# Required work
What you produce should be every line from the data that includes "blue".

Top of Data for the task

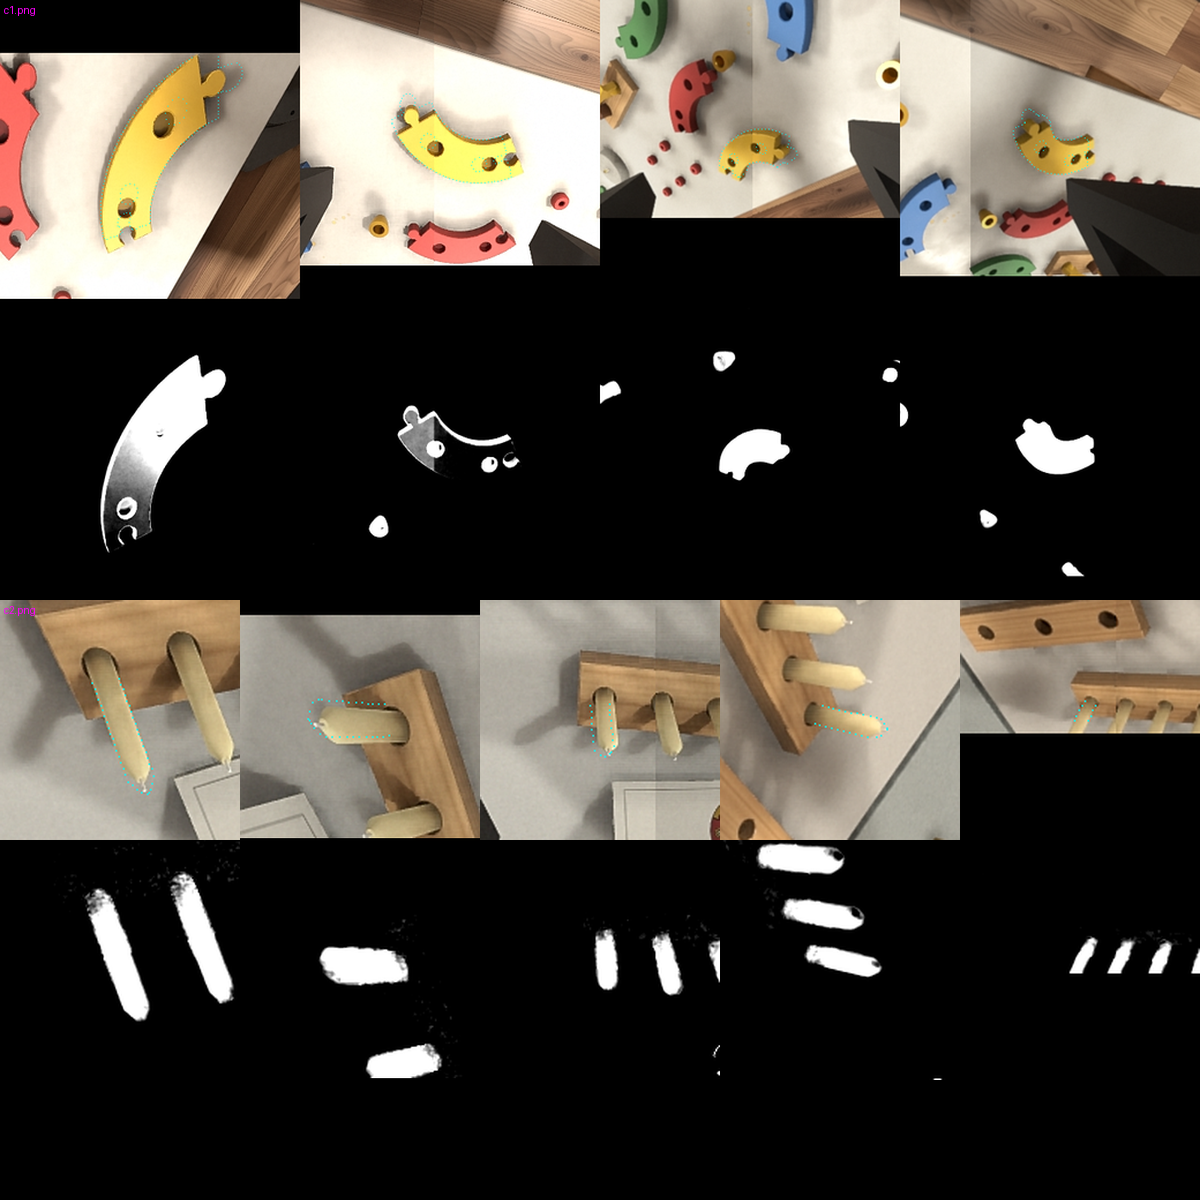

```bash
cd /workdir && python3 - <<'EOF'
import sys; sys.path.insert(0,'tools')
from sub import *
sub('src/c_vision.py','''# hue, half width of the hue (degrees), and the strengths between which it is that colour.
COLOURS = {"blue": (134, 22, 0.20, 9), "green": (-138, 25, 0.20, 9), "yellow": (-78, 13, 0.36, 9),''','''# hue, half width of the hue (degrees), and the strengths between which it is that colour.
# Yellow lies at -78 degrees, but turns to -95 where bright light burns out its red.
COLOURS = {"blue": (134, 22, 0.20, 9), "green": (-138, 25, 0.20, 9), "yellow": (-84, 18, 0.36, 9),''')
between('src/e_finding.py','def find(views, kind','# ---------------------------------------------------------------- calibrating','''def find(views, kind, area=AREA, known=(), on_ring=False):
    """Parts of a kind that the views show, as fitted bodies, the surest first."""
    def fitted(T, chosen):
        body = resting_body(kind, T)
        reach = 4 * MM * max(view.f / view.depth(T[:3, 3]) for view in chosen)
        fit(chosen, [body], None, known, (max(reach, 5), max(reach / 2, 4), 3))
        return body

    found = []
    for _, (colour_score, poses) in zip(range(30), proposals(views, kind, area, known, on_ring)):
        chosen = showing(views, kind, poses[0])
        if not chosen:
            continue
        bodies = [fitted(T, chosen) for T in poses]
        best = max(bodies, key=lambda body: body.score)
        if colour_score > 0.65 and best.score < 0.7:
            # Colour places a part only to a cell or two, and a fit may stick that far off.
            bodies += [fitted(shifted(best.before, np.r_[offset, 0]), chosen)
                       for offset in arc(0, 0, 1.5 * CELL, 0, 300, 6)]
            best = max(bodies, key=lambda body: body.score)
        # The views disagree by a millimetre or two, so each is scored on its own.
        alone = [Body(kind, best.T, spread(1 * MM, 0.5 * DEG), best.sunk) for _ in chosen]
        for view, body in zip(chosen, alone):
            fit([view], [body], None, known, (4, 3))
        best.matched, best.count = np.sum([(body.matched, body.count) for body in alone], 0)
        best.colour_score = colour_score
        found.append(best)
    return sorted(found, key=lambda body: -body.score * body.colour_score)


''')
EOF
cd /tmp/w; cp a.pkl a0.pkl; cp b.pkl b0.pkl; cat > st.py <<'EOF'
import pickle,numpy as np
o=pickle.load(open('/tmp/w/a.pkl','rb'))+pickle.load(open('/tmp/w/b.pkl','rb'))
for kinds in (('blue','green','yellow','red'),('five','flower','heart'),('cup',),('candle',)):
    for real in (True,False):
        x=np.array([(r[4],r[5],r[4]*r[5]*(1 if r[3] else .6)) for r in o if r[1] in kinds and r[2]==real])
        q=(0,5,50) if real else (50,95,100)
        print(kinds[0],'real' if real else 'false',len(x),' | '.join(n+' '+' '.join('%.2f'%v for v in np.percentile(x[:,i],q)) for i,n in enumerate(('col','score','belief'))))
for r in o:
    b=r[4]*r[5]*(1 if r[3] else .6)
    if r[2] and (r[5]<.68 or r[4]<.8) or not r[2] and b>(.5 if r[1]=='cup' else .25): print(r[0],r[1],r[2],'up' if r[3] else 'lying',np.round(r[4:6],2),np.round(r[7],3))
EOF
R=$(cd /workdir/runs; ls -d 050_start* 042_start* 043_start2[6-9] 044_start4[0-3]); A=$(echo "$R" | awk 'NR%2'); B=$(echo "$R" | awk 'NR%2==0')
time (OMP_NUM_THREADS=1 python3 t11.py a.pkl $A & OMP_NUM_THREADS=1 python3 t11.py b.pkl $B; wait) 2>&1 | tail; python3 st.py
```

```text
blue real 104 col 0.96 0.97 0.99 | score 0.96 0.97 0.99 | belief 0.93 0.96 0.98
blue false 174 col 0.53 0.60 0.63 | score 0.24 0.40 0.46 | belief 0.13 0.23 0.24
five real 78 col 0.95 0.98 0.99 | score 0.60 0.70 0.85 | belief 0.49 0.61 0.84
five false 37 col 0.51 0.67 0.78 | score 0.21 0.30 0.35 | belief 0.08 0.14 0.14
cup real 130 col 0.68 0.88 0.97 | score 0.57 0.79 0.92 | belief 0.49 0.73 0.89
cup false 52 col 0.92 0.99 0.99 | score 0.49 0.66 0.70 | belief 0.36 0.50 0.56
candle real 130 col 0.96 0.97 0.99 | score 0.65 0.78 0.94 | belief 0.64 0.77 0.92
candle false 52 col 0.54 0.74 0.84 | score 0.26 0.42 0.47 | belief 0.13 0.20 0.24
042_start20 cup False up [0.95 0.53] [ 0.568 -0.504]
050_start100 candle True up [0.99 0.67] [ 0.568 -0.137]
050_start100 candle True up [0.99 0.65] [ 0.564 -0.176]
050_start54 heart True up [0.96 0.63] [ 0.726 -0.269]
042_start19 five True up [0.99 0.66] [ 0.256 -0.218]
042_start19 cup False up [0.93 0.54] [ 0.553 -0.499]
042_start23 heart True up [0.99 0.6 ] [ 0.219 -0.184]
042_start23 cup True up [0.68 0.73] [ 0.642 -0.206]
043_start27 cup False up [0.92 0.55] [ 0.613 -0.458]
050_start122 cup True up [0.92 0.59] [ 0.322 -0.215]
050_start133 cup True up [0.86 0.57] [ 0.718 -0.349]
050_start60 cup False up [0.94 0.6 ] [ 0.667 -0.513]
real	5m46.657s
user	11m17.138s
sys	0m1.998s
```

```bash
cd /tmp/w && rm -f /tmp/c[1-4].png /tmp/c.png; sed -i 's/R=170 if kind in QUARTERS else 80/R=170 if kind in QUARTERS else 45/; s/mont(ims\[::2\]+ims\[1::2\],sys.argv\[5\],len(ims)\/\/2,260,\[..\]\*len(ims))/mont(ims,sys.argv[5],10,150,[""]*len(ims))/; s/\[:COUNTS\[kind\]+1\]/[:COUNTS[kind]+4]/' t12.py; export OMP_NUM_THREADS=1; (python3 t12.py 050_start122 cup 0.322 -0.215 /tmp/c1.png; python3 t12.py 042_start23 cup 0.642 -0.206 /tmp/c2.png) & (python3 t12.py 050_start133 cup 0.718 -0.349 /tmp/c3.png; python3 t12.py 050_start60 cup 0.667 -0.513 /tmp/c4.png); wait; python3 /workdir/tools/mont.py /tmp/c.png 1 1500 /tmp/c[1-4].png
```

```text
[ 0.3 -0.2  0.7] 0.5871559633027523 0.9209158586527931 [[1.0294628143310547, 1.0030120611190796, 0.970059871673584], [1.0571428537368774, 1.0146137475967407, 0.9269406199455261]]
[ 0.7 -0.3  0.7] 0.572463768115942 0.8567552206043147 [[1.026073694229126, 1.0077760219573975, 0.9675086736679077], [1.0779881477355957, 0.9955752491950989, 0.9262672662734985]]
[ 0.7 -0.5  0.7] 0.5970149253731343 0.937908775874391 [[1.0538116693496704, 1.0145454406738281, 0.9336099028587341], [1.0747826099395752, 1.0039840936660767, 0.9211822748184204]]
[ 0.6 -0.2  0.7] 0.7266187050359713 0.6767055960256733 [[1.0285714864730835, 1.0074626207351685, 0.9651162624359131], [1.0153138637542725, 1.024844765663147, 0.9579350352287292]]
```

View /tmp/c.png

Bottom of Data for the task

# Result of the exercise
COLOURS = {"blue": (134, 22, 0.20, 9), "green": (-138, 25, 0.20, 9), "yellow": (-78, 13, 0.36, 9),''','''# hue, half width of the hue (degrees), and the strengths between which it is that colour.
COLOURS = {"blue": (134, 22, 0.20, 9), "green": (-138, 25, 0.20, 9), "yellow": (-84, 18, 0.36, 9),''')
for kinds in (('blue','green','yellow','red'),('five','flower','heart'),('cup',),('candle',)):
blue real 104 col 0.96 0.97 0.99 | score 0.96 0.97 0.99 | belief 0.93 0.96 0.98
blue false 174 col 0.53 0.60 0.63 | score 0.24 0.40 0.46 | belief 0.13 0.23 0.24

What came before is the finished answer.